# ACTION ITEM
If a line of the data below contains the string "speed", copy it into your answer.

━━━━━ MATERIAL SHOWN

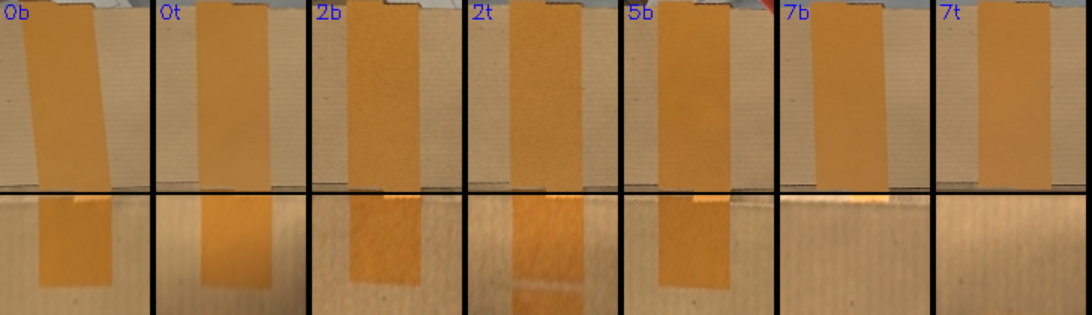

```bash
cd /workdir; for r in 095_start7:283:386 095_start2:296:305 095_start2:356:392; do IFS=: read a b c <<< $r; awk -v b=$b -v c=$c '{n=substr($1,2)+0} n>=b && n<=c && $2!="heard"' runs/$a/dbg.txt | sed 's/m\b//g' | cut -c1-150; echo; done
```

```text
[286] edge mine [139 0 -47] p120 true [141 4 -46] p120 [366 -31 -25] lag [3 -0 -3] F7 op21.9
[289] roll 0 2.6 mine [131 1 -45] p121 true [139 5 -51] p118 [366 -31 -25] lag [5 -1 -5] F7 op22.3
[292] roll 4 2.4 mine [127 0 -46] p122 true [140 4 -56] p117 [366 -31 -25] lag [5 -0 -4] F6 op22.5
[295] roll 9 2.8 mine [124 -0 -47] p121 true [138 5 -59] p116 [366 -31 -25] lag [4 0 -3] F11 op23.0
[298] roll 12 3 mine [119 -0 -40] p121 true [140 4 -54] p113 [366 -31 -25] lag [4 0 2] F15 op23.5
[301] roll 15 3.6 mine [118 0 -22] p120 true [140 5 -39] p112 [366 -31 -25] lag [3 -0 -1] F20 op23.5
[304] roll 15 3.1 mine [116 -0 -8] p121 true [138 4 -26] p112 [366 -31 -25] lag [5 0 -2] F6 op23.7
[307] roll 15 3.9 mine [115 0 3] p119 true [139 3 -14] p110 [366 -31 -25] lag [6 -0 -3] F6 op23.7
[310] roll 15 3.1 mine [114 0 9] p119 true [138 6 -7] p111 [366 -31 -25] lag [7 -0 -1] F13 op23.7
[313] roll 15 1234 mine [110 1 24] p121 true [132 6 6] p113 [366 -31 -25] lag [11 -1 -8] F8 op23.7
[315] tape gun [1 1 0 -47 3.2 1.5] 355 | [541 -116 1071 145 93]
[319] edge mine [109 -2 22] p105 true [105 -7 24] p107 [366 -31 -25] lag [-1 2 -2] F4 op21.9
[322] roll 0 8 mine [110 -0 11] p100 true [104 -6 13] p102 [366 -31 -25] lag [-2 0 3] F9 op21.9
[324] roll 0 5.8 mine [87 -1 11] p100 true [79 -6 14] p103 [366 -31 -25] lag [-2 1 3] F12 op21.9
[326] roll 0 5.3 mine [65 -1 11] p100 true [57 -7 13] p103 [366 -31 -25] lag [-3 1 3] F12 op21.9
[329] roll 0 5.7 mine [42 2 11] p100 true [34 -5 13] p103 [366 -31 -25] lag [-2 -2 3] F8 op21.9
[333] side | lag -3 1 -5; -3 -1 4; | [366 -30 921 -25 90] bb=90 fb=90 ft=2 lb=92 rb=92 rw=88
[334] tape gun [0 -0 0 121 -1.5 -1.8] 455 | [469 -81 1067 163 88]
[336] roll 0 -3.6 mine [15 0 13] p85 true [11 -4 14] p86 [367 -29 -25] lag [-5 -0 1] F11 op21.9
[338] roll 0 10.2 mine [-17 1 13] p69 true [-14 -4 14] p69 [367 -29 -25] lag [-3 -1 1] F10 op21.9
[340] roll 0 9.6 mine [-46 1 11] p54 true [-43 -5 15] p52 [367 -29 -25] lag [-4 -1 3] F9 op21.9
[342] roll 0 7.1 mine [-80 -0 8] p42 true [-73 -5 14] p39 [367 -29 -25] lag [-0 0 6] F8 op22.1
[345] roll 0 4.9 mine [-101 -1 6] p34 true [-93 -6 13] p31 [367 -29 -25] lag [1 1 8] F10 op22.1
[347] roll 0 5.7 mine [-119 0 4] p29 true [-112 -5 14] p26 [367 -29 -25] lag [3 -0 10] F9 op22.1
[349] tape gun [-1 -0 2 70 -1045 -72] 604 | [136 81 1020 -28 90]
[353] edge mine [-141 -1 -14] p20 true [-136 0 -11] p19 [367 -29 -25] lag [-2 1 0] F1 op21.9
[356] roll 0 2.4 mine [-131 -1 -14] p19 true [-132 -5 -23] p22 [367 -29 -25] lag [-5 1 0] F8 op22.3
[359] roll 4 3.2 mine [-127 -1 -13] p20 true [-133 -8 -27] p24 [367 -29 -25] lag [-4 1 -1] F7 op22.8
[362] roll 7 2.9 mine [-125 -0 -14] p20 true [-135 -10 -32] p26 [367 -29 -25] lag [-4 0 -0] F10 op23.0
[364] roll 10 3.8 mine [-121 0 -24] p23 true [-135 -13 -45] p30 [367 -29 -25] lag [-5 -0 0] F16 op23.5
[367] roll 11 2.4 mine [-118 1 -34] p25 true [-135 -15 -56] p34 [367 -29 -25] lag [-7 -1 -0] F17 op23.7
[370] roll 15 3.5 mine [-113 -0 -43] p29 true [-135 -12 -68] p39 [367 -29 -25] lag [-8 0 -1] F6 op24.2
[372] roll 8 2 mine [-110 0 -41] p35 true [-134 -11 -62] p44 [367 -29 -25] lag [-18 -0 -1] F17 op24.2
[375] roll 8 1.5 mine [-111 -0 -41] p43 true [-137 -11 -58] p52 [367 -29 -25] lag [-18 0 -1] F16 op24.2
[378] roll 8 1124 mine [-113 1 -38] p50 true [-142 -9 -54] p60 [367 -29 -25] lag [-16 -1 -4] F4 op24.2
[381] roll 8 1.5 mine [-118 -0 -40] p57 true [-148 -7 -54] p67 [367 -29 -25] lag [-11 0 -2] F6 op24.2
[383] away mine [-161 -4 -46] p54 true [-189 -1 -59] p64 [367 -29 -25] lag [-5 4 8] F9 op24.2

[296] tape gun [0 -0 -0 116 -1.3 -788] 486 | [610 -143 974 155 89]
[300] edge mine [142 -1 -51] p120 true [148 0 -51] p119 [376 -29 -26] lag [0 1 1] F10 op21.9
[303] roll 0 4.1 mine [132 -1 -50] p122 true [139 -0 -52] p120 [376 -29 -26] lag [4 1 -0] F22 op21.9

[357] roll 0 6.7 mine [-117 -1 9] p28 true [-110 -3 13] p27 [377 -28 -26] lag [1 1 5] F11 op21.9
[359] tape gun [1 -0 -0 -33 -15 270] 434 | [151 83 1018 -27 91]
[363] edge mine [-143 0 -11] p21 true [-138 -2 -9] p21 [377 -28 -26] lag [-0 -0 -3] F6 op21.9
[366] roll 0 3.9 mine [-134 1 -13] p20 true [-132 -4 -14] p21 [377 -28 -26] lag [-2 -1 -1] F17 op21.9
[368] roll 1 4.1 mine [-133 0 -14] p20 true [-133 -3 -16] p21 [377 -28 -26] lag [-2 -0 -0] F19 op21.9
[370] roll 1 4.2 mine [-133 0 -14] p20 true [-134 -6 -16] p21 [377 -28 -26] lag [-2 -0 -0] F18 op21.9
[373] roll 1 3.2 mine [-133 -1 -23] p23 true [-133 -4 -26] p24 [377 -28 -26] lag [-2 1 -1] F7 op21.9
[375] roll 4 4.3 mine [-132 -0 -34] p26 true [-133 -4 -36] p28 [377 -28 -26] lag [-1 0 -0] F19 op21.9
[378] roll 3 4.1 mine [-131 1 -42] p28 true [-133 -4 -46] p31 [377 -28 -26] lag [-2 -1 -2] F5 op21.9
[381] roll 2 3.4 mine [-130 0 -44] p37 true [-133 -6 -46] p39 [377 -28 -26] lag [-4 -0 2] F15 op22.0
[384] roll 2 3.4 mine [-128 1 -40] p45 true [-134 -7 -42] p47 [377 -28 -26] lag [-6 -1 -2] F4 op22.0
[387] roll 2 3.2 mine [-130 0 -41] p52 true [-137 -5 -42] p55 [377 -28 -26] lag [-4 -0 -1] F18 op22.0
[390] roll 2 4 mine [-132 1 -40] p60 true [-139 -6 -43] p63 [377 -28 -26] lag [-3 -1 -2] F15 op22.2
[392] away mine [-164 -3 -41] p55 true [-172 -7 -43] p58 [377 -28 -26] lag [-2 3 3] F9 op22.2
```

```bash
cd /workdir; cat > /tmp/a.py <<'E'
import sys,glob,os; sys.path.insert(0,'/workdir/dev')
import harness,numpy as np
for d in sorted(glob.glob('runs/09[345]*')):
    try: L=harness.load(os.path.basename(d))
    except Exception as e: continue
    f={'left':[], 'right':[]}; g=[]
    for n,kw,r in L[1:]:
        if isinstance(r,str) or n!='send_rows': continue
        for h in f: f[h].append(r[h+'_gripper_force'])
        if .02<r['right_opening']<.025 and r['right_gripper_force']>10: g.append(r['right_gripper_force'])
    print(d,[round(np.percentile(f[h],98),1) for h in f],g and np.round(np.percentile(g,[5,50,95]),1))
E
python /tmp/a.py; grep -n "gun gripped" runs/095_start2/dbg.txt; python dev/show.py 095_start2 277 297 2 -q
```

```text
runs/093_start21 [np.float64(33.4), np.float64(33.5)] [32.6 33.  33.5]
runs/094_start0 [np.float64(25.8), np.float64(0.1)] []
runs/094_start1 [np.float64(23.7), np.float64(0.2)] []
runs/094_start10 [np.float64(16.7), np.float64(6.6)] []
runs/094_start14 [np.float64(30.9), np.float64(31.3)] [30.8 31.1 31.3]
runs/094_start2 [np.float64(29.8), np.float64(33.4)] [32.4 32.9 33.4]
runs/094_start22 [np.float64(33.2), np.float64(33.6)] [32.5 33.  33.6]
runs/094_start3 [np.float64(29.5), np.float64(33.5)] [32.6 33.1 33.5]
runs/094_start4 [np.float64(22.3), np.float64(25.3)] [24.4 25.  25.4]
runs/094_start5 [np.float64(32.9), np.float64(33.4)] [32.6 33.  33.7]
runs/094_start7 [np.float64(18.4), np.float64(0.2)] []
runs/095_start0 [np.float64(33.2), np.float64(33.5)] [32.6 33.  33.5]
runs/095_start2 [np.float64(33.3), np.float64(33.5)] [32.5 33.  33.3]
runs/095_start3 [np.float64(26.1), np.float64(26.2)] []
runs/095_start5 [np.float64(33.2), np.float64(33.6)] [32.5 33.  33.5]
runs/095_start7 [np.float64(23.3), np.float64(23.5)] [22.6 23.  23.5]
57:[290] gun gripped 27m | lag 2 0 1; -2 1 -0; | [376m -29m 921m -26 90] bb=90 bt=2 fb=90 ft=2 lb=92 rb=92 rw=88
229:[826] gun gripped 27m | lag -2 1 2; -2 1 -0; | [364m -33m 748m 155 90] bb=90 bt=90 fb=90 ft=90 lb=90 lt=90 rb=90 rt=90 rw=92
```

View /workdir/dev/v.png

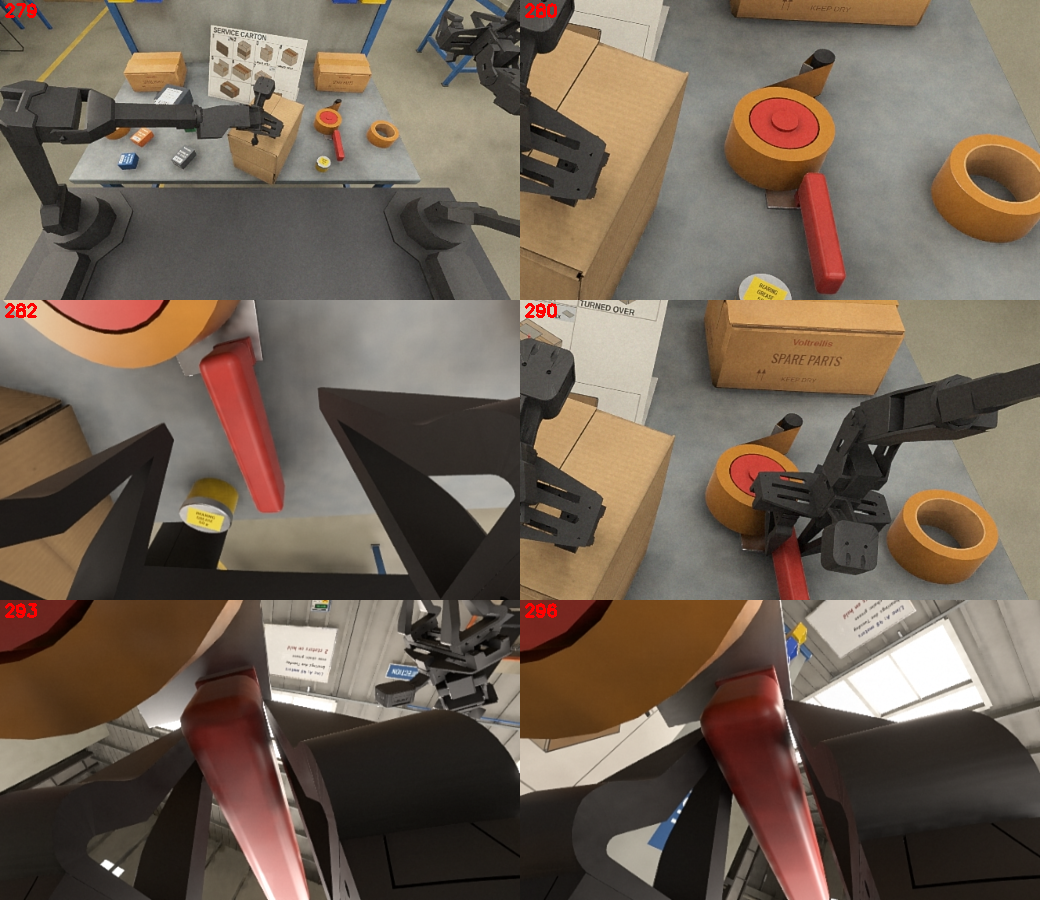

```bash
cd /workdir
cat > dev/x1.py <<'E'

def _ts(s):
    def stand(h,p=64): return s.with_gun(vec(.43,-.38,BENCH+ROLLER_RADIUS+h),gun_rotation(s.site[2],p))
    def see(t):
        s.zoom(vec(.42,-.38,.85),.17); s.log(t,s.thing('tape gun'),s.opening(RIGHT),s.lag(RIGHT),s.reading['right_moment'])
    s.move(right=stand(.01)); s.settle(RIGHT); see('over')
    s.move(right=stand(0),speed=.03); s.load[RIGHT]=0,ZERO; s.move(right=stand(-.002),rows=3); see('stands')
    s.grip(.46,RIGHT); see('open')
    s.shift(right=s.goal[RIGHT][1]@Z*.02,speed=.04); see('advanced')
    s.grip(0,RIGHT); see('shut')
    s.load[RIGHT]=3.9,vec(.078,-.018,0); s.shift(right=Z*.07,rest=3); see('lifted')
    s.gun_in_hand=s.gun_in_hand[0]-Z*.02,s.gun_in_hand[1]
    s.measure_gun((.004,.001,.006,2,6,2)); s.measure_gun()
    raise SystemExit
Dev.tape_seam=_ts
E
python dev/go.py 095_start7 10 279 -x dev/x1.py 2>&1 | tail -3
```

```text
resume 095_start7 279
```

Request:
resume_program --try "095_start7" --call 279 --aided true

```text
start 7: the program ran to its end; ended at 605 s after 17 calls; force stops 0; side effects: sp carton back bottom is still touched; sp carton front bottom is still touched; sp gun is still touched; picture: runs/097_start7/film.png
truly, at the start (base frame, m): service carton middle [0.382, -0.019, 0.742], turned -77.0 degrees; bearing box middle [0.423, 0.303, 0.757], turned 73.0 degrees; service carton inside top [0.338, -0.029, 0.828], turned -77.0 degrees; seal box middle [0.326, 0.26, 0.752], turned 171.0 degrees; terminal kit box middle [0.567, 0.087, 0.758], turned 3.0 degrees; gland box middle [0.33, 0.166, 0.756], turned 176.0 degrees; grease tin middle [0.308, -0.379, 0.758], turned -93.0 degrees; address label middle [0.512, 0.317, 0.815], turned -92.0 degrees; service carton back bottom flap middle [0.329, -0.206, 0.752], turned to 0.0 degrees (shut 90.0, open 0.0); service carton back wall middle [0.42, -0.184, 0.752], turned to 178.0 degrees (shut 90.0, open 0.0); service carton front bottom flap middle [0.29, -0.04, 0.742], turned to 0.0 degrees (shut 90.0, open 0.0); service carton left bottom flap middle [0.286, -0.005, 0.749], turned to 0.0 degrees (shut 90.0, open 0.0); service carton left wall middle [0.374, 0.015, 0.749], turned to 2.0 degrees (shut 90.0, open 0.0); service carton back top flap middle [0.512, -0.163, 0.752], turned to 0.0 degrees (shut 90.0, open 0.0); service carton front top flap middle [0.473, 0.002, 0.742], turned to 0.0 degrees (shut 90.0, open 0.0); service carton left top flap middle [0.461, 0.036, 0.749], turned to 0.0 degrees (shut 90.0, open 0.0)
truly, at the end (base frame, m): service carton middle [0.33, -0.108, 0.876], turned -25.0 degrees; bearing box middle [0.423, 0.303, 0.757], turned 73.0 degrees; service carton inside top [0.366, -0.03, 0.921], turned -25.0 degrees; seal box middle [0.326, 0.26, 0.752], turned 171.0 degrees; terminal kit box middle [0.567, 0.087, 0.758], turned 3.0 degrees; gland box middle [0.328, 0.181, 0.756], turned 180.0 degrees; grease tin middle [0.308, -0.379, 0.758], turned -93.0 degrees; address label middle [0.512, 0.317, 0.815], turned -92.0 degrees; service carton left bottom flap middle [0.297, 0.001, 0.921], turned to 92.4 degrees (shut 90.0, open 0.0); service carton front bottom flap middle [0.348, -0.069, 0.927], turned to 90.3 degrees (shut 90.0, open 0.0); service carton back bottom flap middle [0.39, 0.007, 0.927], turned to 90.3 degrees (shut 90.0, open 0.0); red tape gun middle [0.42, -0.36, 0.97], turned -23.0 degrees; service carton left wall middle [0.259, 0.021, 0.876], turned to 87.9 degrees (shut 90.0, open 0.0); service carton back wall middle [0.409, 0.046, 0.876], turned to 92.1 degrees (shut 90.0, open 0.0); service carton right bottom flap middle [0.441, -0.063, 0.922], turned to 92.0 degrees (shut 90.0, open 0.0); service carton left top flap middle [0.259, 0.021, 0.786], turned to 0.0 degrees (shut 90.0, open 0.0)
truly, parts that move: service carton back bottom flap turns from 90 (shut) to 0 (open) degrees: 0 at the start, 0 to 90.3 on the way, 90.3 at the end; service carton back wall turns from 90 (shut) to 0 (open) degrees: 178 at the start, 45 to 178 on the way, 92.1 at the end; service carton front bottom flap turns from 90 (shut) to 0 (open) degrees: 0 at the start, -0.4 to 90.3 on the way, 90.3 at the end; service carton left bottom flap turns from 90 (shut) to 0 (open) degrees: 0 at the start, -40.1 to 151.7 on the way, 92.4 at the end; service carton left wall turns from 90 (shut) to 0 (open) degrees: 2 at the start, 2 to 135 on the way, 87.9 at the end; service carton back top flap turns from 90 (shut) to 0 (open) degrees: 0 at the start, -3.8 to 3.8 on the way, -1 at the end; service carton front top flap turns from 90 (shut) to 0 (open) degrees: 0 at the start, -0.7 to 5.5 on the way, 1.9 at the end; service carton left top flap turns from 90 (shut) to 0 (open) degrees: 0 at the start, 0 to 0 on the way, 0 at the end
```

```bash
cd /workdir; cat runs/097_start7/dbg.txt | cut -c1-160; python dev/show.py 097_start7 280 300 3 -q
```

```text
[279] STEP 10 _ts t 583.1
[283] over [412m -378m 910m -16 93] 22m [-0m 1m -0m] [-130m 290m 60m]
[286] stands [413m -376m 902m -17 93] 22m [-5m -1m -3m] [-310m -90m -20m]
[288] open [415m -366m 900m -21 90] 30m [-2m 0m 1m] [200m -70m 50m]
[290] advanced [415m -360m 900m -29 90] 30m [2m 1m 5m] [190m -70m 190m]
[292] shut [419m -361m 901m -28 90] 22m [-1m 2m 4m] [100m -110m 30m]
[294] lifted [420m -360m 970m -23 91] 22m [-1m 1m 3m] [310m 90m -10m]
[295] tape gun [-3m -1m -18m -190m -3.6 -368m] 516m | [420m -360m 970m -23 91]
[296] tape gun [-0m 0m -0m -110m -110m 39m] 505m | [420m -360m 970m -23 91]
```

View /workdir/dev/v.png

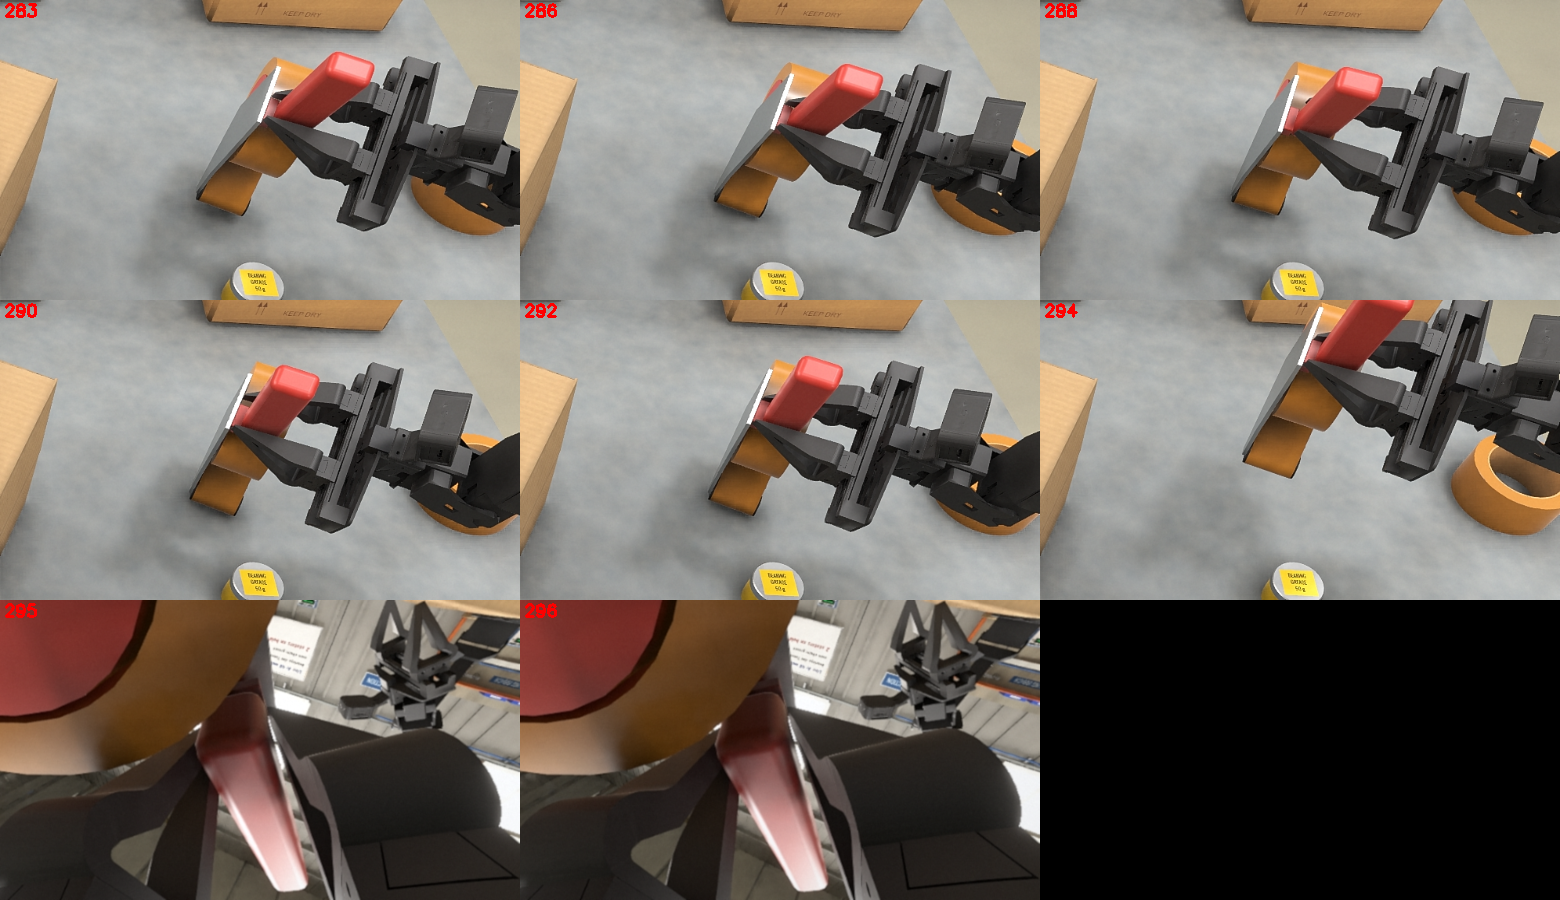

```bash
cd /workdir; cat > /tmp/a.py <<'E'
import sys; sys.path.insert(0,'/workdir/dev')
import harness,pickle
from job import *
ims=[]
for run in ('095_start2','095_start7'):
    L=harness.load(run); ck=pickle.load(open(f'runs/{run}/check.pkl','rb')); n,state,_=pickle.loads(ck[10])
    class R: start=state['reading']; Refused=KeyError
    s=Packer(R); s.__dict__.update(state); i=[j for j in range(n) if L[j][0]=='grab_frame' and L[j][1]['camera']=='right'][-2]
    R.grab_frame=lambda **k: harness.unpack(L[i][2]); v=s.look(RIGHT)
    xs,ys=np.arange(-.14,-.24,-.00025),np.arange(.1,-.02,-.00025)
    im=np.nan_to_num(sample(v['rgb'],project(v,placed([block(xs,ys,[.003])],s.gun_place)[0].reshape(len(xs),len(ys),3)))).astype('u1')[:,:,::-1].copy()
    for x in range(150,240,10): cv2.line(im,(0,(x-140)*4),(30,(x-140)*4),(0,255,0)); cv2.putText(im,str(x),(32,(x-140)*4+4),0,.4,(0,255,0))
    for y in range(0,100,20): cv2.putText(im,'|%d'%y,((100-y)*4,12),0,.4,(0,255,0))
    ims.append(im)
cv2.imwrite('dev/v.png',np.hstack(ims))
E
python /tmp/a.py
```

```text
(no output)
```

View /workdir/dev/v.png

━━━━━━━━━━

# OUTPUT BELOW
    s.move(right=stand(0),speed=.03); s.load[RIGHT]=0,ZERO; s.move(right=stand(-.002),rows=3); see('stands')
    s.shift(right=s.goal[RIGHT][1]@Z*.02,speed=.04); see('advanced')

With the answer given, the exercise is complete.